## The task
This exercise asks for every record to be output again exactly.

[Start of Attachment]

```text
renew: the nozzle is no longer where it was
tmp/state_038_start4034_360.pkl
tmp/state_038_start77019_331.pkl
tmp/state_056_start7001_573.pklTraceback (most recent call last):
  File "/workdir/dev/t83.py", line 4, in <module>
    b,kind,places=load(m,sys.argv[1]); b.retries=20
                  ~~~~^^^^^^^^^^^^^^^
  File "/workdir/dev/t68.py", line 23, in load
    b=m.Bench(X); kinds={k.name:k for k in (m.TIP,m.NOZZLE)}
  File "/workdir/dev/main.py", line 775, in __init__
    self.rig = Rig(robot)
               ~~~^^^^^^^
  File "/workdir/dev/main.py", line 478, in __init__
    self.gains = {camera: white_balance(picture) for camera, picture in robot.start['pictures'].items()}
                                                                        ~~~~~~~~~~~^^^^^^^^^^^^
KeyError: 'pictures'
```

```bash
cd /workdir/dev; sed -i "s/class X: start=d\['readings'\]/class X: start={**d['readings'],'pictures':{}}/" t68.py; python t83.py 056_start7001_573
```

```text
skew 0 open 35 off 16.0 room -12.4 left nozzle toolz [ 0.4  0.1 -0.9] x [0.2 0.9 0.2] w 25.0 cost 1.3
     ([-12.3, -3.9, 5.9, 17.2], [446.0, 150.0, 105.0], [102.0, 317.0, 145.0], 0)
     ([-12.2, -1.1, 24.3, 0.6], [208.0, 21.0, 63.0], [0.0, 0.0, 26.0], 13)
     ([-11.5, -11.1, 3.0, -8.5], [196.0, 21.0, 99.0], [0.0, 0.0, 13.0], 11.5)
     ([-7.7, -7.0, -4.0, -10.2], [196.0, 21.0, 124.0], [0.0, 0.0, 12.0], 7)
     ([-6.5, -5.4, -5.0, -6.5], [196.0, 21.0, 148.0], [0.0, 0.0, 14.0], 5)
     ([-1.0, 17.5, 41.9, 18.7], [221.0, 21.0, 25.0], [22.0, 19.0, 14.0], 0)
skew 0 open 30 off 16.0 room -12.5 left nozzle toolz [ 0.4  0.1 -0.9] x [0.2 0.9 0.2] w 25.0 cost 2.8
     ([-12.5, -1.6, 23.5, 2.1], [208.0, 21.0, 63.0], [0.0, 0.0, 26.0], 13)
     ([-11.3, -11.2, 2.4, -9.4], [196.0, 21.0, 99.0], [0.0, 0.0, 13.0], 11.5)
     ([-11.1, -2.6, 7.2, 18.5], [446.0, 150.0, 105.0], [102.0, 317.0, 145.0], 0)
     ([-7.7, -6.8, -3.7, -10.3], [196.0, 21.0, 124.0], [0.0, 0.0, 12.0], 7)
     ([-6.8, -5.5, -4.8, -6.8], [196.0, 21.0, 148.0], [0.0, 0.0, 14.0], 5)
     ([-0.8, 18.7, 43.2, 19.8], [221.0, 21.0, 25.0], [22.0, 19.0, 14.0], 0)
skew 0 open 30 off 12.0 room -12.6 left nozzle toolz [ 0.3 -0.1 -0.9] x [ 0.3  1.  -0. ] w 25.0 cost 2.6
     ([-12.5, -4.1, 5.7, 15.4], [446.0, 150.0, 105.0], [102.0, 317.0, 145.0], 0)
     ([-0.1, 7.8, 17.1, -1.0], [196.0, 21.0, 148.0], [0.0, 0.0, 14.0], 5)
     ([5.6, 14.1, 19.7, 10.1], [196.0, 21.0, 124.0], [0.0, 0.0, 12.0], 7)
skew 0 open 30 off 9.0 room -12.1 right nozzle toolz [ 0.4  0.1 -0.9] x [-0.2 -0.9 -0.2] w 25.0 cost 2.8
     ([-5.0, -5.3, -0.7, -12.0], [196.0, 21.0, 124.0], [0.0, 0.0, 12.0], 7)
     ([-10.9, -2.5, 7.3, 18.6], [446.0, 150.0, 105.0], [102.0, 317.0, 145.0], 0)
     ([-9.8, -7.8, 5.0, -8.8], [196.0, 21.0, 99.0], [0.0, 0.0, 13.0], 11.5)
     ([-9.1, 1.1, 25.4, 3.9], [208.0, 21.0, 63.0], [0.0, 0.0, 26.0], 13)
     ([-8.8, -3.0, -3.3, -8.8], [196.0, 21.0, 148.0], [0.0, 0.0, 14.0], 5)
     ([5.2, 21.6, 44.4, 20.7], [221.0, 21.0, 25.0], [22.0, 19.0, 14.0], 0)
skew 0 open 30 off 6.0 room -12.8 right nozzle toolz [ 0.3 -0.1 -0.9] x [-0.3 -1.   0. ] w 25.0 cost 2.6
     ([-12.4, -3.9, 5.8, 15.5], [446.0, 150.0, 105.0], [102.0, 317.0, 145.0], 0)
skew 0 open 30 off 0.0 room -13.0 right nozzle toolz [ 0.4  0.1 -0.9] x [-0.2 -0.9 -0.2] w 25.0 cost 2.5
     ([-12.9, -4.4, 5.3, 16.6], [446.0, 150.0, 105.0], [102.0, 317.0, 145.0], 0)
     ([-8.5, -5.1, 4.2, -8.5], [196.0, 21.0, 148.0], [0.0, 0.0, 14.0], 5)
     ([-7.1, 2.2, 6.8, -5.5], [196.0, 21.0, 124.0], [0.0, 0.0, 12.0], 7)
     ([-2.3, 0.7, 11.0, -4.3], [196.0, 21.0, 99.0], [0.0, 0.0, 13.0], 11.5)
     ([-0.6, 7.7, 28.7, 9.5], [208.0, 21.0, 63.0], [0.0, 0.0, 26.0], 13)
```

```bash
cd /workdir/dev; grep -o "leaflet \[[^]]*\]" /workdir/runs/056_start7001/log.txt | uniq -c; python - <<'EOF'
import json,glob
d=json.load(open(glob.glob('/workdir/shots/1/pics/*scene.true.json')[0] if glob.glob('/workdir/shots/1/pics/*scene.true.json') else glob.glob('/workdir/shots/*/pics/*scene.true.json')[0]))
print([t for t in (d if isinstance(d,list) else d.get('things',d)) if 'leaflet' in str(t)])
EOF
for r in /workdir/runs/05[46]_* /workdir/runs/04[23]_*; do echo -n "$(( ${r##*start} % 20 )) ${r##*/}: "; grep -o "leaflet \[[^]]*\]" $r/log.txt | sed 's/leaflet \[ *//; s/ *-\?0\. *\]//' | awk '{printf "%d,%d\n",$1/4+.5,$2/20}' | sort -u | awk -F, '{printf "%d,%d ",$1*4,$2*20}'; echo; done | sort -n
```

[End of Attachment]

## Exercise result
```text
renew: the nozzle is no longer where it was
tmp/state_038_start4034_360.pkl
tmp/state_038_start77019_331.pkl
tmp/state_056_start7001_573.pklTraceback (most recent call last):
  File "/workdir/dev/t83.py", line 4, in <module>
    b,kind,places=load(m,sys.argv[1]); b.retries=20
                  ~~~~^^^^^^^^^^^^^^^
  File "/workdir/dev/t68.py", line 23, in load
    b=m.Bench(X); kinds={k.name:k for k in (m.TIP,m.NOZZLE)}
  File "/workdir/dev/main.py", line 775, in __init__
    self.rig = Rig(robot)
               ~~~^^^^^^^
  File "/workdir/dev/main.py", line 478, in __init__
    self.gains = {camera: white_balance(picture) for camera, picture in robot.start['pictures'].items()}
                                                                        ~~~~~~~~~~~^^^^^^^^^^^^
KeyError: 'pictures'
```

```bash
cd /workdir/dev; sed -i "s/class X: start=d\['readings'\]/class X: start={**d['readings'],'pictures':{}}/" t68.py; python t83.py 056_start7001_573
```

```text
skew 0 open 35 off 16.0 room -12.4 left nozzle toolz [ 0.4  0.1 -0.9] x [0.2 0.9 0.2] w 25.0 cost 1.3
     ([-12.3, -3.9, 5.9, 17.2], [446.0, 150.0, 105.0], [102.0, 317.0, 145.0], 0)
     ([-12.2, -1.1, 24.3, 0.6], [208.0, 21.0, 63.0], [0.0, 0.0, 26.0], 13)
     ([-11.5, -11.1, 3.0, -8.5], [196.0, 21.0, 99.0], [0.0, 0.0, 13.0], 11.5)
     ([-7.7, -7.0, -4.0, -10.2], [196.0, 21.0, 124.0], [0.0, 0.0, 12.0], 7)
     ([-6.5, -5.4, -5.0, -6.5], [196.0, 21.0, 148.0], [0.0, 0.0, 14.0], 5)
     ([-1.0, 17.5, 41.9, 18.7], [221.0, 21.0, 25.0], [22.0, 19.0, 14.0], 0)
skew 0 open 30 off 16.0 room -12.5 left nozzle toolz [ 0.4  0.1 -0.9] x [0.2 0.9 0.2] w 25.0 cost 2.8
     ([-12.5, -1.6, 23.5, 2.1], [208.0, 21.0, 63.0], [0.0, 0.0, 26.0], 13)
     ([-11.3, -11.2, 2.4, -9.4], [196.0, 21.0, 99.0], [0.0, 0.0, 13.0], 11.5)
     ([-11.1, -2.6, 7.2, 18.5], [446.0, 150.0, 105.0], [102.0, 317.0, 145.0], 0)
     ([-7.7, -6.8, -3.7, -10.3], [196.0, 21.0, 124.0], [0.0, 0.0, 12.0], 7)
     ([-6.8, -5.5, -4.8, -6.8], [196.0, 21.0, 148.0], [0.0, 0.0, 14.0], 5)
     ([-0.8, 18.7, 43.2, 19.8], [221.0, 21.0, 25.0], [22.0, 19.0, 14.0], 0)
skew 0 open 30 off 12.0 room -12.6 left nozzle toolz [ 0.3 -0.1 -0.9] x [ 0.3  1.  -0. ] w 25.0 cost 2.6
     ([-12.5, -4.1, 5.7, 15.4], [446.0, 150.0, 105.0], [102.0, 317.0, 145.0], 0)
     ([-0.1, 7.8, 17.1, -1.0], [196.0, 21.0, 148.0], [0.0, 0.0, 14.0], 5)
     ([5.6, 14.1, 19.7, 10.1], [196.0, 21.0, 124.0], [0.0, 0.0, 12.0], 7)
skew 0 open 30 off 9.0 room -12.1 right nozzle toolz [ 0.4  0.1 -0.9] x [-0.2 -0.9 -0.2] w 25.0 cost 2.8
     ([-5.0, -5.3, -0.7, -12.0], [196.0, 21.0, 124.0], [0.0, 0.0, 12.0], 7)
     ([-10.9, -2.5, 7.3, 18.6], [446.0, 150.0, 105.0], [102.0, 317.0, 145.0], 0)
     ([-9.8, -7.8, 5.0, -8.8], [196.0, 21.0, 99.0], [0.0, 0.0, 13.0], 11.5)
     ([-9.1, 1.1, 25.4, 3.9], [208.0, 21.0, 63.0], [0.0, 0.0, 26.0], 13)
     ([-8.8, -3.0, -3.3, -8.8], [196.0, 21.0, 148.0], [0.0, 0.0, 14.0], 5)
     ([5.2, 21.6, 44.4, 20.7], [221.0, 21.0, 25.0], [22.0, 19.0, 14.0], 0)
skew 0 open 30 off 6.0 room -12.8 right nozzle toolz [ 0.3 -0.1 -0.9] x [-0.3 -1.   0. ] w 25.0 cost 2.6
     ([-12.4, -3.9, 5.8, 15.5], [446.0, 150.0, 105.0], [102.0, 317.0, 145.0], 0)
skew 0 open 30 off 0.0 room -13.0 right nozzle toolz [ 0.4  0.1 -0.9] x [-0.2 -0.9 -0.2] w 25.0 cost 2.5
     ([-12.9, -4.4, 5.3, 16.6], [446.0, 150.0, 105.0], [102.0, 317.0, 145.0], 0)
     ([-8.5, -5.1, 4.2, -8.5], [196.0, 21.0, 148.0], [0.0, 0.0, 14.0], 5)
     ([-7.1, 2.2, 6.8, -5.5], [196.0, 21.0, 124.0], [0.0, 0.0, 12.0], 7)
     ([-2.3, 0.7, 11.0, -4.3], [196.0, 21.0, 99.0], [0.0, 0.0, 13.0], 11.5)
     ([-0.6, 7.7, 28.7, 9.5], [208.0, 21.0, 63.0], [0.0, 0.0, 26.0], 13)
```

```bash
cd /workdir/dev; grep -o "leaflet \[[^]]*\]" /workdir/runs/056_start7001/log.txt | uniq -c; python - <<'EOF'
import json,glob
d=json.load(open(glob.glob('/workdir/shots/1/pics/*scene.true.json')[0] if glob.glob('/workdir/shots/1/pics/*scene.true.json') else glob.glob('/workdir/shots/*/pics/*scene.true.json')[0]))
print([t for t in (d if isinstance(d,list) else d.get('things',d)) if 'leaflet' in str(t)])
EOF
for r in /workdir/runs/05[46]_* /workdir/runs/04[23]_*; do echo -n "$(( ${r##*start} % 20 )) ${r##*/}: "; grep -o "leaflet \[[^]]*\]" $r/log.txt | sed 's/leaflet \[ *//; s/ *-\?0\. *\]//' | awk '{printf "%d,%d\n",$1/4+.5,$2/20}' | sort -u | awk -F, '{printf "%d,%d ",$1*4,$2*20}'; echo; done | sort -n
```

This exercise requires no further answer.